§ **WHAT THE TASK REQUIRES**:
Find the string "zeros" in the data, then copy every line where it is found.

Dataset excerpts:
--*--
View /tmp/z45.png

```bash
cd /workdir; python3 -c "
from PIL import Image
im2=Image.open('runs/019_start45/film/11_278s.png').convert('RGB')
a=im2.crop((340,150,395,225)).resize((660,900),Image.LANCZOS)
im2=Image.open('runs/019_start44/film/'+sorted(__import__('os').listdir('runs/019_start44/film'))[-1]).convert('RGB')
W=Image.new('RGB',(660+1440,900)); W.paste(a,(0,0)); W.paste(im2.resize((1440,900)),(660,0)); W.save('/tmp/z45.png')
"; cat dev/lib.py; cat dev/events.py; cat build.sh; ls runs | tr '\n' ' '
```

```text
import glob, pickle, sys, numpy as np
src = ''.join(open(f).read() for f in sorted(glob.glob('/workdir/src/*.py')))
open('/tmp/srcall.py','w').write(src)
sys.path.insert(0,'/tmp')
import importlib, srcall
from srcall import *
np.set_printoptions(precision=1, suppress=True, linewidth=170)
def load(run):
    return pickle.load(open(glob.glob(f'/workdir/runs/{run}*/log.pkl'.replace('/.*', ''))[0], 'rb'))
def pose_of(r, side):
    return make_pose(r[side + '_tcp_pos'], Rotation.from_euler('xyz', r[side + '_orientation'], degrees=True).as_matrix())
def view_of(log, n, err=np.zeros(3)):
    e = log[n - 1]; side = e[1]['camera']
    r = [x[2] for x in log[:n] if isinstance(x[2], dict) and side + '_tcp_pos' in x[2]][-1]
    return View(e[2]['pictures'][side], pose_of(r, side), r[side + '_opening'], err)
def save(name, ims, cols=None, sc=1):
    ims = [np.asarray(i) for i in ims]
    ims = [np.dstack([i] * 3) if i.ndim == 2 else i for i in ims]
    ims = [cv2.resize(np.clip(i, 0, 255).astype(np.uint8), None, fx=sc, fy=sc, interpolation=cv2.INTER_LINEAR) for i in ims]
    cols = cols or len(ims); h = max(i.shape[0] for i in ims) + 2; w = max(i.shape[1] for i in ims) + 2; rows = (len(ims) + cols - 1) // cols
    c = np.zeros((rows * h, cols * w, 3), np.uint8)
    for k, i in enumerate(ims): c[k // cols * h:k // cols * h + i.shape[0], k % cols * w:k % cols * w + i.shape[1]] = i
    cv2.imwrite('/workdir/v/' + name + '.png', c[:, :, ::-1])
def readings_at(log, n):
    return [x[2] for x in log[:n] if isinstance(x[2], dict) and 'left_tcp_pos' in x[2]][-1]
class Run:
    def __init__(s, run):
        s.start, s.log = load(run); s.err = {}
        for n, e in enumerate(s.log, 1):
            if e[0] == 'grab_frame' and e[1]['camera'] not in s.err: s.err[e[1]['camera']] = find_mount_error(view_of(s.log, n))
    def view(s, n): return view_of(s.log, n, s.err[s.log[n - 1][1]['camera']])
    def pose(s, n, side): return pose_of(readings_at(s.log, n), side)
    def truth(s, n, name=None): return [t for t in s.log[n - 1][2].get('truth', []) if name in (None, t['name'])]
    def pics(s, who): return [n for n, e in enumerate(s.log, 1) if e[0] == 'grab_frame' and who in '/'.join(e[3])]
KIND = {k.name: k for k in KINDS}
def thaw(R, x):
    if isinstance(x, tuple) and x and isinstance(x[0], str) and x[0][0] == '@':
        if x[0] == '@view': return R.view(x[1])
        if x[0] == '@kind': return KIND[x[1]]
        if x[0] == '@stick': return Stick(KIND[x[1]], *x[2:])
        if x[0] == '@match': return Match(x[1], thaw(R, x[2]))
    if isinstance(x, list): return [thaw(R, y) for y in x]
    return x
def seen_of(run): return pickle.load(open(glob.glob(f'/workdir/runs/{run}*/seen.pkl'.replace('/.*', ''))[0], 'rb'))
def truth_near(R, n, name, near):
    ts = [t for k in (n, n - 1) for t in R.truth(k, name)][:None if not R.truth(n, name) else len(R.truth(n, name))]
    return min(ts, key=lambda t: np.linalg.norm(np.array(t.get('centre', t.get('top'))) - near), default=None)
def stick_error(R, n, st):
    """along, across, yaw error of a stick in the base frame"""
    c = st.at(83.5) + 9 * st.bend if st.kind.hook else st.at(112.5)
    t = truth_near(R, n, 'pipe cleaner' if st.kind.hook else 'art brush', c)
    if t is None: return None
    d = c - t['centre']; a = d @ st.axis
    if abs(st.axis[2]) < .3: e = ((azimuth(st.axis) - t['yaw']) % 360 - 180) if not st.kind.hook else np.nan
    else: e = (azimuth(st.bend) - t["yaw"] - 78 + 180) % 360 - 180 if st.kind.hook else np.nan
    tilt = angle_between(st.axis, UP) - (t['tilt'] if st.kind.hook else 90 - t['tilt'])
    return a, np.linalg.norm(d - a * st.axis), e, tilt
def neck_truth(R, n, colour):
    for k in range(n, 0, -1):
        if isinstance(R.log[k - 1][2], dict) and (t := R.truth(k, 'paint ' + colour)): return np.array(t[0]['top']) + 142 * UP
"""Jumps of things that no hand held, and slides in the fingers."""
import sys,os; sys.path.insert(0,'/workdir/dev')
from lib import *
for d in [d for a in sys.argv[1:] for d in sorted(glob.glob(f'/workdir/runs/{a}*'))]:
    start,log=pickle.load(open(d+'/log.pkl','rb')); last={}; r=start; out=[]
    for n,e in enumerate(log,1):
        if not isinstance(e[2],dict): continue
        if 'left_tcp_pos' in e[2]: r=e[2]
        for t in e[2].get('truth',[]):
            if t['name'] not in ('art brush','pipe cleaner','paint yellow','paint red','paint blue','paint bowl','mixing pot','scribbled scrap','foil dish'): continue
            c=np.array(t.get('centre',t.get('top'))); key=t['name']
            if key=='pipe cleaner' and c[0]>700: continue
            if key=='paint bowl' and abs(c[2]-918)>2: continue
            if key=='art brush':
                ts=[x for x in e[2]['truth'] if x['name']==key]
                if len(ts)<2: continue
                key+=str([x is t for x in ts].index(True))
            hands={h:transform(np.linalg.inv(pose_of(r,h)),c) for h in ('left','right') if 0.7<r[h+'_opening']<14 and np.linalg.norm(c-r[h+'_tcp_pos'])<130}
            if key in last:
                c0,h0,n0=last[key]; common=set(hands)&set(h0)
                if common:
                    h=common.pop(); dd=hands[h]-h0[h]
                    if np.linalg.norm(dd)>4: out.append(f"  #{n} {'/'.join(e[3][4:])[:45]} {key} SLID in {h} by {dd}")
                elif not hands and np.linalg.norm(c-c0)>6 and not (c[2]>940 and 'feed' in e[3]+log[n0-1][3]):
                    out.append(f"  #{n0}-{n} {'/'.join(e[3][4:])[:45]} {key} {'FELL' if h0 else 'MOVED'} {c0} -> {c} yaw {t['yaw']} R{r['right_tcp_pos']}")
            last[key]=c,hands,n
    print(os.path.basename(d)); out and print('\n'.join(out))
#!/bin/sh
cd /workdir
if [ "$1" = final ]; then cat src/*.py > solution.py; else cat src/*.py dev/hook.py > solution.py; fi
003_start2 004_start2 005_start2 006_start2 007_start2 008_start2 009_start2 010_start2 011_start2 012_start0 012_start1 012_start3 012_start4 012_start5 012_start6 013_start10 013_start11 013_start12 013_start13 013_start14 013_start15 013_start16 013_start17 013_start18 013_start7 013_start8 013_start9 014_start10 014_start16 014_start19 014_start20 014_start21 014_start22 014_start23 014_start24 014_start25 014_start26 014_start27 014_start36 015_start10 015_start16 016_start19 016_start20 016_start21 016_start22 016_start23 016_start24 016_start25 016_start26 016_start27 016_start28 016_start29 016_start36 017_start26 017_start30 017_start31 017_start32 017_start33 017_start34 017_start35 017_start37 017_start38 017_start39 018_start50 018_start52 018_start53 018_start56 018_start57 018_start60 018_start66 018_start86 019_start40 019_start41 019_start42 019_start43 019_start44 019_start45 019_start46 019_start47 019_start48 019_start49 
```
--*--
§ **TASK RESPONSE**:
def view_of(log, n, err=np.zeros(3)):
    c = np.zeros((rows * h, cols * w, 3), np.uint8)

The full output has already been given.